Virginia “Ginny” Apuzzo is a New York native and a former nun who played a pivotal role in LGBT civil rights and the fight against AIDS during the 1980s and ’90s.
Apuzzo joined the Sisters of Charity in the Bronx when she was 26, but left after the Stonewall riots (1969) to come out publicly as a lesbian and establish herself as an activist, educator and civil servant.
“I read about Stonewall in the newspaper,” Apuzzo said in “Stonewall Uprising,” a PBS documentary. “Here I’d thought I was the only one ... it was as if suddenly a brick wall opened up.”
Apuzzo joined the National Gay and Lesbian Task Force and served for many years as its executive director, working to include LGBT issues in the 1976 Democratic Party platform. In 1978 she cofounded the Lambda Independent Democrats.
In 1980 she became one of the first openly lesbian delegates at the Democratic National Convention when she co-authored the first gay and lesbian civil rights plank for the Democratic Party.

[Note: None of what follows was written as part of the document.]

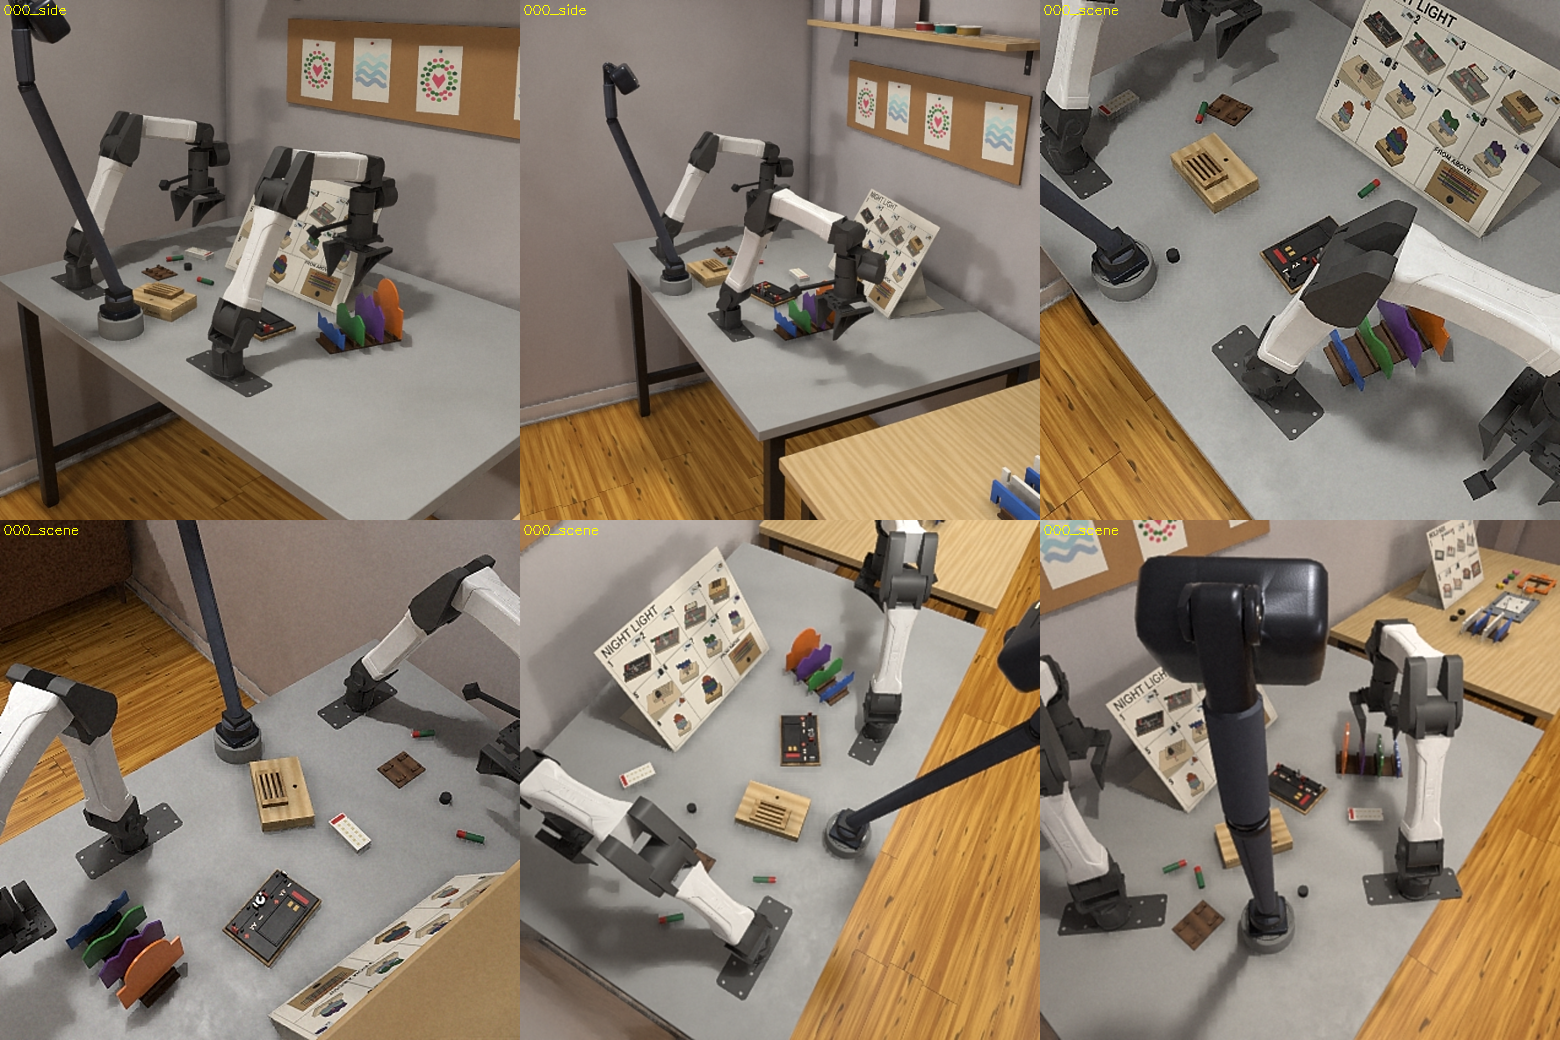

In 1997 Bill Clinton appointed her to the White House senior staff as assistant to the president for administration and management, making her the highest-ranking out lesbian in the federal government.
Apuzzo joined the Women’s Caucus, an arm of the National Gay and Lesbian Task Force, with her partner, Betty Powell, who was the first black lesbian on the group’s board. The two became increasingly vocal about lesbian rights after butting heads with well-known feminists whom they accused of insufficiently embracing lesbians in the women’s movement.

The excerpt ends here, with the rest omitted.